Rethinking Retirement  
 

Beliefs About Money Exercises

Our attitudes and beliefs about money are formed at very young ages. How we perceive money as adults is often determined by what we learned as we watched our parents handle their finances. Even our own early experiences with money teach us lessons that can stay with us throughout our lives.

Over time, as we learn and grow, some of these attitudes and beliefs evolve and grow with us, while others do not. It is not until we take the time to examine those attitudes and beliefs, however, that we can distinguish whether they are healthy and promote our core values, or if they are unhealthy and potentially conflict with our core values.

The following exercises are designed to help you examine your attitudes and beliefs about money.


1.  Memories of Money Exercise. This story-writing exercise is to help you explore your early memories of money and identify the sources of the beliefs you hold about money.

One way to begin to understand where your attitudes about money come from are to write down stories of your earliest money memories. Provide as much detail as you can, and write as many stories as you can think of - but a minimum of five. Look at your stories and ask yourself, "How has this experience affected the way I deal with or relate to money?"

Here's an example.

One summer when I was about 12, a friend called me and asked if I would help him mow a neighbor's lawn. The neighbor said she would pay him $20 and he would give me half. The lawn was slightly bigger than average and while he pushed the mower, I raked and bagged. We worked for three hours and bagged nine trash bags full of grass clippings. When we were finished, he went to the door to ask to be paid. The neighbor woman very abruptly answered the door, said she was not satisfied with the job we had done , refused to pay, and slammed the door in his face.
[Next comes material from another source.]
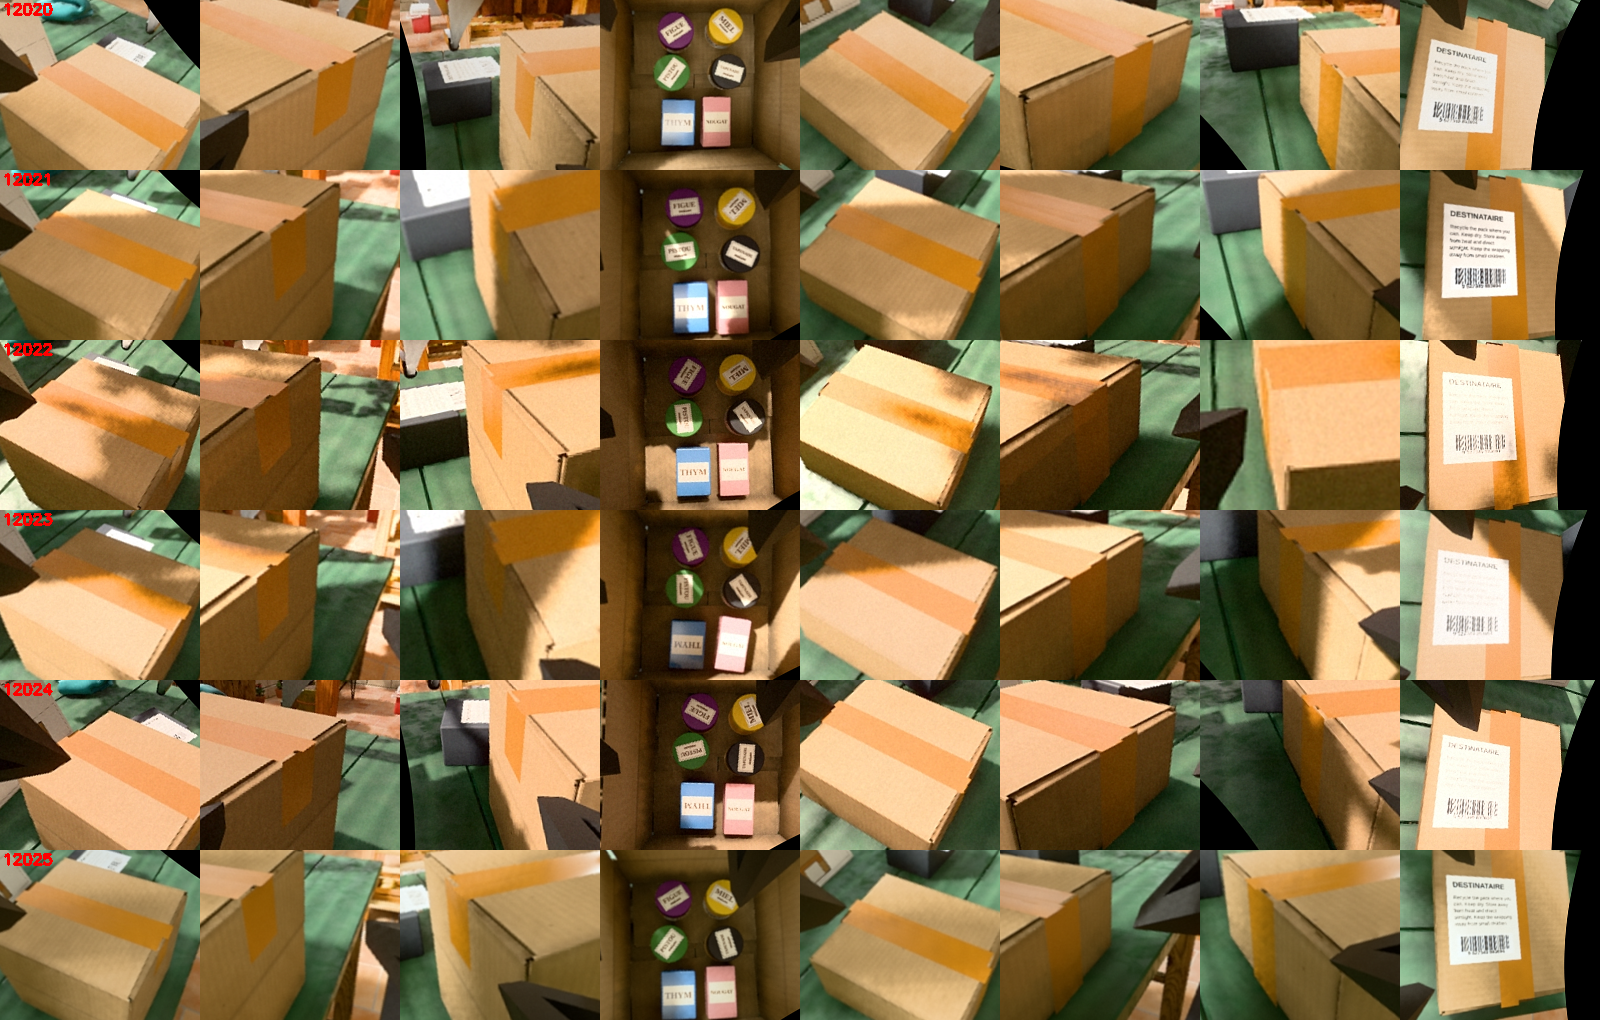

I learned several lessons from this experience. One was to work hard and do good quality work (which I felt we had done,) but the other was that people are not always fair, nor will they always keep their word, when it comes to money. To this day, fairness, and keeping your word, are two characteristics that I value extremely highly when working with people.

2.  My Beliefs About Money. This series of six questions was created by Marcia Bench, founder of the Retirement Coach Institute. The goal is help you examine your beliefs about money and consciously decide which beliefs continue to serve you and therefore will keep, versus those that no longer serve you and should be discarded. Click here.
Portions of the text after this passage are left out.